Do’s and Don’ts After a Texas Car Accident

A crash happens in seconds. The decisions you make in the next few minutes can shape your health, your claim, and the path to recovery. Calm is hard to find when airbags deploy and traffic stacks up behind you, yet a few steady steps protect both safety and evidence.

Calling an attorney after a car accident.

This guide covers practical do’s and don’ts for car accidents in Texas, with pointers on police reports, insurance issues, and how Texas laws affect your case. It is written for real life in Sugar Land, TX, and greater Houston, where busy corridors meet heavy commuter flow. Use it to stay grounded, make smart choices, and safeguard your rights if you need a car accident lawyer later.

1) Immediate Safety and Legal Duties at the Scene

Your first priority is preventing a second collision. If your vehicle can be driven safely, Texas law expects you to move it out of travel lanes to a safe location and complete the information exchange there. The rule is commonly called “Steer It, Clear It,” and it keeps you and everyone behind you out of harm’s way.

As soon as reasonably possible, check for injuries and call 911. If there are injuries, a death, or any vehicle is disabled, you must report the crash by the quickest means of communication to local police or the sheriff, depending on where the wreck occurred. Stay at the scene, exchange information, and offer reasonable aid if someone needs help getting to medical care.

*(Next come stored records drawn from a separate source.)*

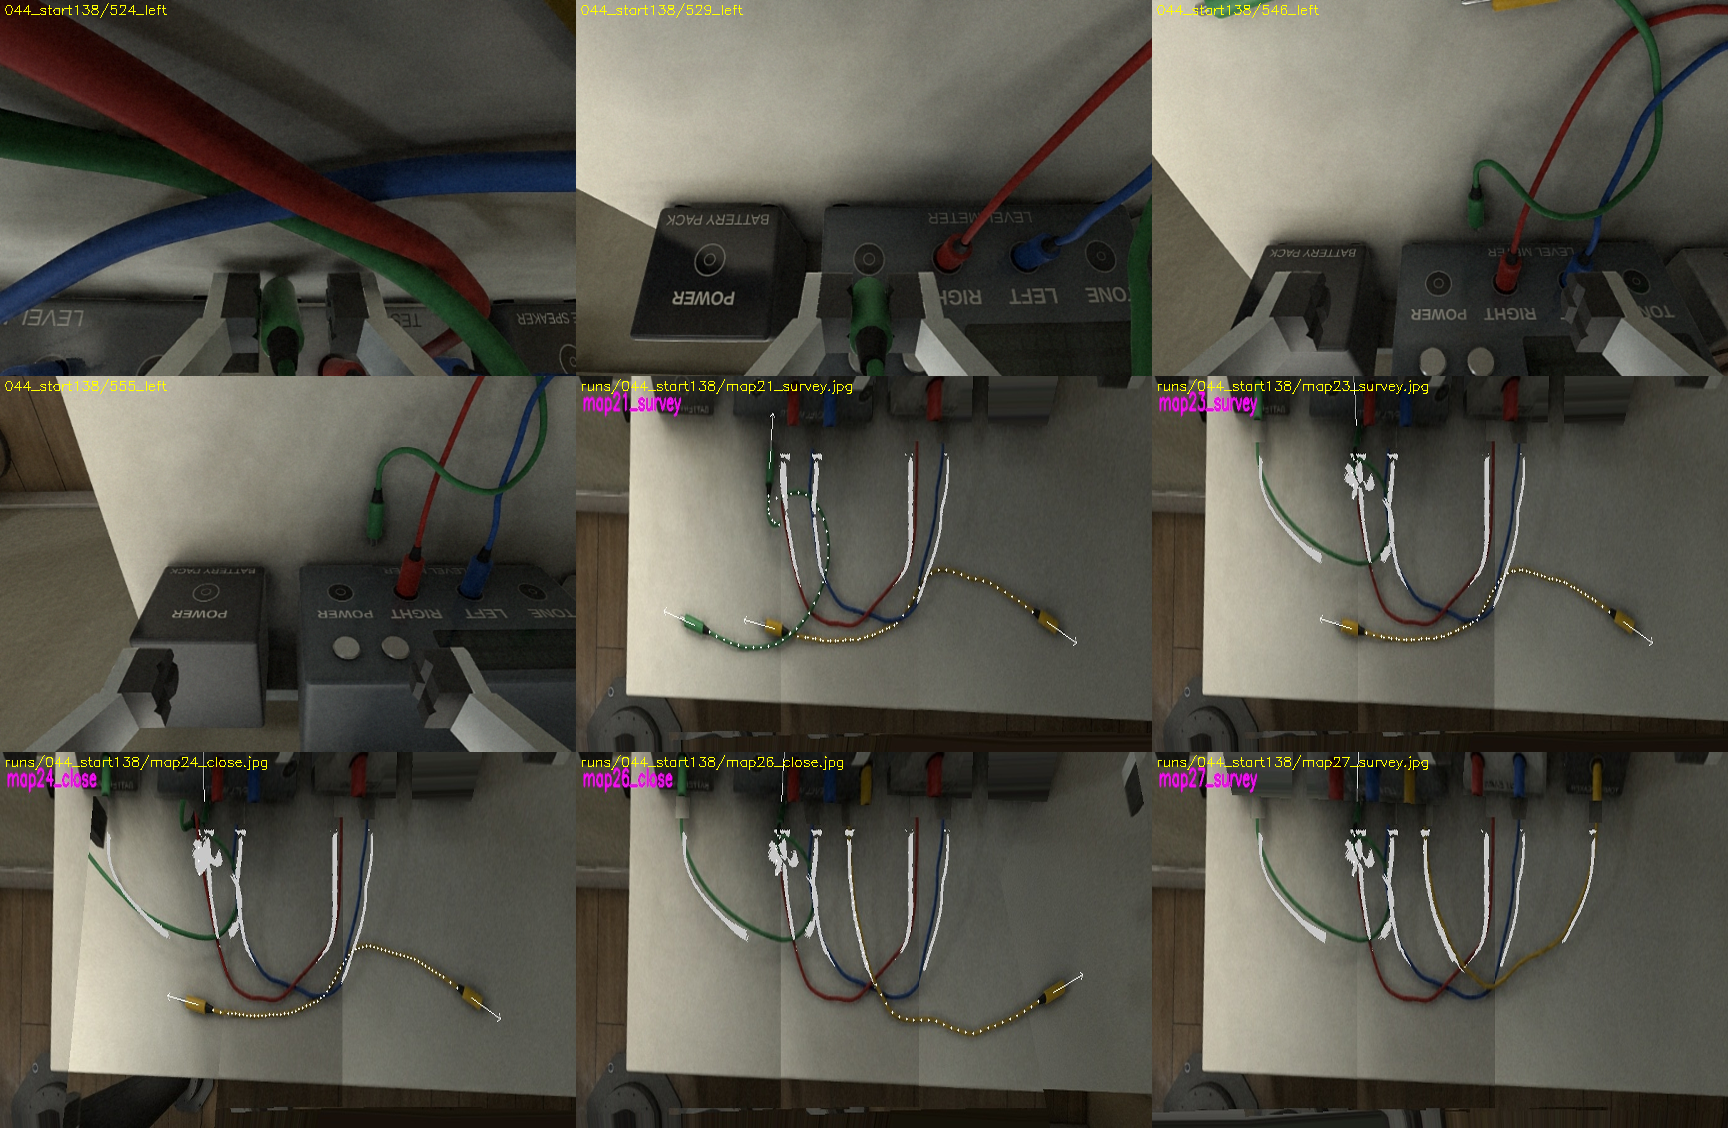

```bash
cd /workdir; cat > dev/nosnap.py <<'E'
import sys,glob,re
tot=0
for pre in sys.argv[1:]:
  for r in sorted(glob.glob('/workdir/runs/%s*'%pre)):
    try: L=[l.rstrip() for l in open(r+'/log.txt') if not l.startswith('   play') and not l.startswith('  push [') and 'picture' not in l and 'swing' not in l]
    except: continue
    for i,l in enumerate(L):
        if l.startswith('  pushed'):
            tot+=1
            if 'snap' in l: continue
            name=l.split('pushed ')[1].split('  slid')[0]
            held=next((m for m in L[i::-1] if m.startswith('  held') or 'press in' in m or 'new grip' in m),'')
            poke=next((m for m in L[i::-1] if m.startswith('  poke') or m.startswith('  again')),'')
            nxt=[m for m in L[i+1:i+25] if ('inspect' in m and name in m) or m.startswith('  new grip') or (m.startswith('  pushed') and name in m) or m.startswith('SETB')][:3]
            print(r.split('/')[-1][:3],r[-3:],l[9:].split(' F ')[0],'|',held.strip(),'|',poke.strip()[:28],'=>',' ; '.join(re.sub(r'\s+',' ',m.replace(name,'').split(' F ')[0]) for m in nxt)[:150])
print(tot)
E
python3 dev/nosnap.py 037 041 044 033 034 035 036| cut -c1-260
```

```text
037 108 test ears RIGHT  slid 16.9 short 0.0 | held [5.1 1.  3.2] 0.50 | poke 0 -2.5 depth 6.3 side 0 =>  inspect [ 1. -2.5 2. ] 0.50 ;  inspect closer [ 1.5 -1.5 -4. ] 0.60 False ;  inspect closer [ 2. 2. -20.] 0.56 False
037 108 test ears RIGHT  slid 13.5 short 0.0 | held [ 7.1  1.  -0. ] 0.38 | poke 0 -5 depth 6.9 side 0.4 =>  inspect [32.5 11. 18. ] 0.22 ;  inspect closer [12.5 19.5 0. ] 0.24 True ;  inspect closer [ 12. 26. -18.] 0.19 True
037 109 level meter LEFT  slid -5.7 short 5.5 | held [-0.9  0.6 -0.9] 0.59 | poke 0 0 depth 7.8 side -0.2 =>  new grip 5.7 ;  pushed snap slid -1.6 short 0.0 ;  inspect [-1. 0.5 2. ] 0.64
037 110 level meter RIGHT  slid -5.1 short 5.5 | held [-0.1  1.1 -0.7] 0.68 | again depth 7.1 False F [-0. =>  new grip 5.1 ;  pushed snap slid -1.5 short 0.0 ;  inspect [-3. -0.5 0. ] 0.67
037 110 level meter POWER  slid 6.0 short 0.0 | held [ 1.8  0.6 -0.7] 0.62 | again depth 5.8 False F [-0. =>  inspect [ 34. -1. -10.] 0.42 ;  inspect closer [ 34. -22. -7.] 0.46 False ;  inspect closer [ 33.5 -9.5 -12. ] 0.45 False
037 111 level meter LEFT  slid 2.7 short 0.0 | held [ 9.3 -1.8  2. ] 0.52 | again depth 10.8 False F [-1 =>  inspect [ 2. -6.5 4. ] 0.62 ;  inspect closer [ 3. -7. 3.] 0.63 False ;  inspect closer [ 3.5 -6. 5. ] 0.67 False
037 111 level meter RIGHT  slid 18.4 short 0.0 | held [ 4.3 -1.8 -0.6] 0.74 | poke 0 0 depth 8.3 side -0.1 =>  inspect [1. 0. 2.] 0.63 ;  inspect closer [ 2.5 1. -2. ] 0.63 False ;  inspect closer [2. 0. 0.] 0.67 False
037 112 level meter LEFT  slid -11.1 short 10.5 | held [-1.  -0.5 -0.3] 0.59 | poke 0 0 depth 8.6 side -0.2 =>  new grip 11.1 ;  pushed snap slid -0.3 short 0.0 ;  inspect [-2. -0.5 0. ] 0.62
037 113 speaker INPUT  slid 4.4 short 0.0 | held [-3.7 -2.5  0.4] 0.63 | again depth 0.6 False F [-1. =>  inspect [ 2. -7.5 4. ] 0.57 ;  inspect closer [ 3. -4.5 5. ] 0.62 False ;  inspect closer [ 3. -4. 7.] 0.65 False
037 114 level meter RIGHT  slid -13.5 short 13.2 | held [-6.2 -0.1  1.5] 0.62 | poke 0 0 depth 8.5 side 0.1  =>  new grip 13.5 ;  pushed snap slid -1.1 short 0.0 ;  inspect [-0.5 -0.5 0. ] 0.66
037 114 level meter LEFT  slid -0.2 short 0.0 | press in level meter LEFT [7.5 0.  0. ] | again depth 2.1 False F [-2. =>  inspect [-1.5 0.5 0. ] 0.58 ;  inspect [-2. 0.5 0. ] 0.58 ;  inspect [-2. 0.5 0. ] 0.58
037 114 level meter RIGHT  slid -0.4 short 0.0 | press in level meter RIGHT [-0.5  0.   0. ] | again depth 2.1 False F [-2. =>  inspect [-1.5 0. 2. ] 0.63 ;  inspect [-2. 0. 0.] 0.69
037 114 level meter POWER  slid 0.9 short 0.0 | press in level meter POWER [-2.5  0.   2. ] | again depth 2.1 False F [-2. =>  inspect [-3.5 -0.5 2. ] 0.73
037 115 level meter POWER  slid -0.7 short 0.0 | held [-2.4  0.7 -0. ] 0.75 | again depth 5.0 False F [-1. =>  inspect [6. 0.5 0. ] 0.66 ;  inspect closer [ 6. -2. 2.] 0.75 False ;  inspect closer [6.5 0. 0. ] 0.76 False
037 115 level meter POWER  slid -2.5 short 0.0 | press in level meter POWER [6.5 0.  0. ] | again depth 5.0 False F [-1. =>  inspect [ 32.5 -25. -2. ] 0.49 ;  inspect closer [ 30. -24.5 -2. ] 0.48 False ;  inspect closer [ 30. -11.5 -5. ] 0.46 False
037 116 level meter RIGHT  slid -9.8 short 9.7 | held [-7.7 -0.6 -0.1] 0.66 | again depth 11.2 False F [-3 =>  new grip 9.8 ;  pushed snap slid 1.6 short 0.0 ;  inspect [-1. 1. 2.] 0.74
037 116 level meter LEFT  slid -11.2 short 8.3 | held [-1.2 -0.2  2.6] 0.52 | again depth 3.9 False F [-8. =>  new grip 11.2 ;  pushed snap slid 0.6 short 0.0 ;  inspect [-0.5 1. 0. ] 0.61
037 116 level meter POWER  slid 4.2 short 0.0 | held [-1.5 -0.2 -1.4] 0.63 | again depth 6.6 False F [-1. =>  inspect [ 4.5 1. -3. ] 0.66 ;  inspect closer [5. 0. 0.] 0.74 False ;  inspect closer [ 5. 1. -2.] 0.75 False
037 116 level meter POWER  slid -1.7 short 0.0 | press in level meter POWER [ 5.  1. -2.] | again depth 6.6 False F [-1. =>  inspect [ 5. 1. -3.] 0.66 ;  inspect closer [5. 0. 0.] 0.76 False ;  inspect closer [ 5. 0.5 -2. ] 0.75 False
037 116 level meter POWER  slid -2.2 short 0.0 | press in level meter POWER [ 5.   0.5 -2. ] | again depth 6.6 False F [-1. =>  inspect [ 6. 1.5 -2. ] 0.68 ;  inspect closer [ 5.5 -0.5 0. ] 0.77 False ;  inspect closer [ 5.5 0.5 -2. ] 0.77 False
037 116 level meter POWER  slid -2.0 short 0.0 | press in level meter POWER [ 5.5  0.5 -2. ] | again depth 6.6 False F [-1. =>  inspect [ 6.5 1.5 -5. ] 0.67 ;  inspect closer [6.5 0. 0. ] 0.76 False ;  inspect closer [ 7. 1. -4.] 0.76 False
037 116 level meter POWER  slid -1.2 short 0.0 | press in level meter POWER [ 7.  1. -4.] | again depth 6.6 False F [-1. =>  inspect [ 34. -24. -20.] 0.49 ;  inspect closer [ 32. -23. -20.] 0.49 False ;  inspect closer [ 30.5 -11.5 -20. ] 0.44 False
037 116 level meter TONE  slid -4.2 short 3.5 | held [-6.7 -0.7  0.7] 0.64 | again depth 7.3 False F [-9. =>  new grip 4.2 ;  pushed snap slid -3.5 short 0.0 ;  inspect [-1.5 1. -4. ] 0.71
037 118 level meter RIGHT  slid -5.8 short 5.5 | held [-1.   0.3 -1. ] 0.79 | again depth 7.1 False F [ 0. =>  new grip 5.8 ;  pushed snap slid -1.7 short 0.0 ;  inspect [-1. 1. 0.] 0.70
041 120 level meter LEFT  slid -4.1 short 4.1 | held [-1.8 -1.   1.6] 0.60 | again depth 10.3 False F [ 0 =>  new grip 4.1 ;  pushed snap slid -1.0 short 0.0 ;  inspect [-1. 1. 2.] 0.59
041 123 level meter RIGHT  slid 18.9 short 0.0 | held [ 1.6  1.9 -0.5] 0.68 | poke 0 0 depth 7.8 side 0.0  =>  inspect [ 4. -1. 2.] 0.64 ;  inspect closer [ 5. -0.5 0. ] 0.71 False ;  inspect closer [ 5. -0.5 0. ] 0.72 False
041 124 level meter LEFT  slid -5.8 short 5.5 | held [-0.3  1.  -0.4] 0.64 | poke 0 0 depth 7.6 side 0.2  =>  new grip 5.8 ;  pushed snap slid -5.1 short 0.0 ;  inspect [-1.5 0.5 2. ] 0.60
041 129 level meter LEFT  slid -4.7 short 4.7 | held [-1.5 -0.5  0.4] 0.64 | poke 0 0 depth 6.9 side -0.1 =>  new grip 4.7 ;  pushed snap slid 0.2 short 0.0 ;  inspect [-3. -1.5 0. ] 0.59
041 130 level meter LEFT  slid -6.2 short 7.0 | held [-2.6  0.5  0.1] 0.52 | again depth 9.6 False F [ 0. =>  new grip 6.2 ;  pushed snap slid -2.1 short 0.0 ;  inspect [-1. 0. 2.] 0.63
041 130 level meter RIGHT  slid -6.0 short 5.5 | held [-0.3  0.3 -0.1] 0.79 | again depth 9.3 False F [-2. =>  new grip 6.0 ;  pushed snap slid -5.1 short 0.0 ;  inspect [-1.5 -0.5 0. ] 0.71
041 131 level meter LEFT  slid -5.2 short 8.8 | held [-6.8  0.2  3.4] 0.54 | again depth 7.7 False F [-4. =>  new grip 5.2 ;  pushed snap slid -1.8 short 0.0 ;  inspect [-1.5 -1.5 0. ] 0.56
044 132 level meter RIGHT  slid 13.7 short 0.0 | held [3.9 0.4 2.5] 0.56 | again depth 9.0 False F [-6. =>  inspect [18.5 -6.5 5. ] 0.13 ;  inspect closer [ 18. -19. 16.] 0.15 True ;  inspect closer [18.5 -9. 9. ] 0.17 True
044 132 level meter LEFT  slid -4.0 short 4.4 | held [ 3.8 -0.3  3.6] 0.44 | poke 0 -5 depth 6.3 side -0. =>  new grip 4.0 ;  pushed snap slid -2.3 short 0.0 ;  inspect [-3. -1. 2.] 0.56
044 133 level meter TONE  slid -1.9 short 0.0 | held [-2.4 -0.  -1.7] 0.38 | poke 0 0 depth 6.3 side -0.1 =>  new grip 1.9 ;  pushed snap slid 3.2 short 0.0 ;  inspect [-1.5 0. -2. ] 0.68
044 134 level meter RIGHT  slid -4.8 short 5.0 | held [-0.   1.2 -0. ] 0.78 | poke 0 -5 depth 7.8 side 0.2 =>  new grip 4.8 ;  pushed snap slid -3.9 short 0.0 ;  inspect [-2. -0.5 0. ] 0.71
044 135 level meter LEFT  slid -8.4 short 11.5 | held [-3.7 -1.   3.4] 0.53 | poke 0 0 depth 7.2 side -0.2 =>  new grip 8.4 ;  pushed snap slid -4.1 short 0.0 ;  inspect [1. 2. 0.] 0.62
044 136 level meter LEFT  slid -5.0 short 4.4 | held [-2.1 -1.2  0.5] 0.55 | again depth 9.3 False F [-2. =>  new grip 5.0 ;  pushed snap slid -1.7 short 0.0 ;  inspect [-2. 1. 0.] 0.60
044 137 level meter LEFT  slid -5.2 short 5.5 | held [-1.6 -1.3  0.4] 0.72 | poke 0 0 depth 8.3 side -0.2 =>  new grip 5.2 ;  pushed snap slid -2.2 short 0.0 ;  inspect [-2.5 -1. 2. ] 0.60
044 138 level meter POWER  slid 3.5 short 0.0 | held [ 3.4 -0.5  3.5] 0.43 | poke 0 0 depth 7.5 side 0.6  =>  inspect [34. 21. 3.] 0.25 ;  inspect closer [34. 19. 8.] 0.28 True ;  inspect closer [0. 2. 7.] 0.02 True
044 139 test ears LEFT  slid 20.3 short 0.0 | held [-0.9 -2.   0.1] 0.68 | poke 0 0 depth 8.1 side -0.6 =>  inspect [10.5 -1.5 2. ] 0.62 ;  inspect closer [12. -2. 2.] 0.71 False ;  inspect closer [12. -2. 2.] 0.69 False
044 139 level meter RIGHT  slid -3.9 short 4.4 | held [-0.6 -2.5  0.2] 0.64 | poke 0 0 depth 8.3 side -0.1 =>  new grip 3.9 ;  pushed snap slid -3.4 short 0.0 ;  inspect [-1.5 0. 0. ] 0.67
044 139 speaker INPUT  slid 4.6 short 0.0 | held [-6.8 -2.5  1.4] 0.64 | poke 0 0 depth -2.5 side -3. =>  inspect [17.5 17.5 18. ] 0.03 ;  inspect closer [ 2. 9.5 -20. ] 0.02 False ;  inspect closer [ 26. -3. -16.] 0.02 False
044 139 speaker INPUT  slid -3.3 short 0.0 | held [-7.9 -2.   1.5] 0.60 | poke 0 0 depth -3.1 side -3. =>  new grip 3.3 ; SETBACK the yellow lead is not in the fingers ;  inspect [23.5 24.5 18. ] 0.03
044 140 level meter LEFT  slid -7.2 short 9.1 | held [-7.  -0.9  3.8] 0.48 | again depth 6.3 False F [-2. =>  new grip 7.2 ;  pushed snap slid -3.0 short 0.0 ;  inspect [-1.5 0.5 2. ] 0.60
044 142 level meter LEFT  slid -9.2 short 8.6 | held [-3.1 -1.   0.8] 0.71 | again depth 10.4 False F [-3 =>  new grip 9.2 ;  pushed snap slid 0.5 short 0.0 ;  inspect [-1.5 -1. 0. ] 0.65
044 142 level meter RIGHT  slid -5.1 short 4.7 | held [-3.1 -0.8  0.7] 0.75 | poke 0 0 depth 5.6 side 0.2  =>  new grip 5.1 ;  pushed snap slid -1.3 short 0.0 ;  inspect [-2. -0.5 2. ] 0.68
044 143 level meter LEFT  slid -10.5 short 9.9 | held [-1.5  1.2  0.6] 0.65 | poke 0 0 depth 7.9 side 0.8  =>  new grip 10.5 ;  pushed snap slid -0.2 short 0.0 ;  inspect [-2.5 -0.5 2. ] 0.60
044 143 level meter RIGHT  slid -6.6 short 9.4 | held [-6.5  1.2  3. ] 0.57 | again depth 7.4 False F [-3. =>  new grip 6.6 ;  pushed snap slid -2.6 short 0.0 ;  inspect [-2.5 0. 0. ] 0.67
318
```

  • Move drivable vehicles to a safe spot nearby to reduce danger and complete the exchange.
  • Call 911 if anyone is hurt, if a car cannot be safely driven, or if you are unsure.
  • Exchange names, addresses, vehicle registration, and insurance; show your license on request. Provide reasonable assistance to anyone who appears to need medical care.
  • Do not leave. Remaining at the scene until duties are complete is required in crashes with injury or attended vehicle damage.

If an officer investigates, they will file a written report when the crash involves injury, death, or property damage of at least one thousand dollars. That report is typically submitted within ten days.

2) Documenting the Collision Like a Pro

Evidence fades fast on a shoulder or in a crowded intersection. While waiting for police or a tow, use your phone to build a short, clear record. Photos and brief notes done now will outperform memory months later when an insurance company questions what happened.

Capture wide shots first, then move in. Photograph all vehicles, license plates, skid marks, resting positions, debris fields, the road surface, signal lights, and any nearby cameras. Take close-ups of visible injuries, damaged areas, and interior airbag deployment. If it is safe, record a short video from several angles. Ask witnesses for names and contact details. If the other driver gives an explanation, write down their exact words.

  • Photograph lanes, traffic control devices, and any nearby construction or hazards.
  • Note weather, lighting, and the time. Small details help reconstruct motor vehicle accidents.
  • Ask businesses for exterior camera locations and the name of a contact.
  • Preserve dashcam footage. Save a copy off the device so it is not overwritten.
  • Keep all receipts for towing, storage, rideshare, and temporary transportation.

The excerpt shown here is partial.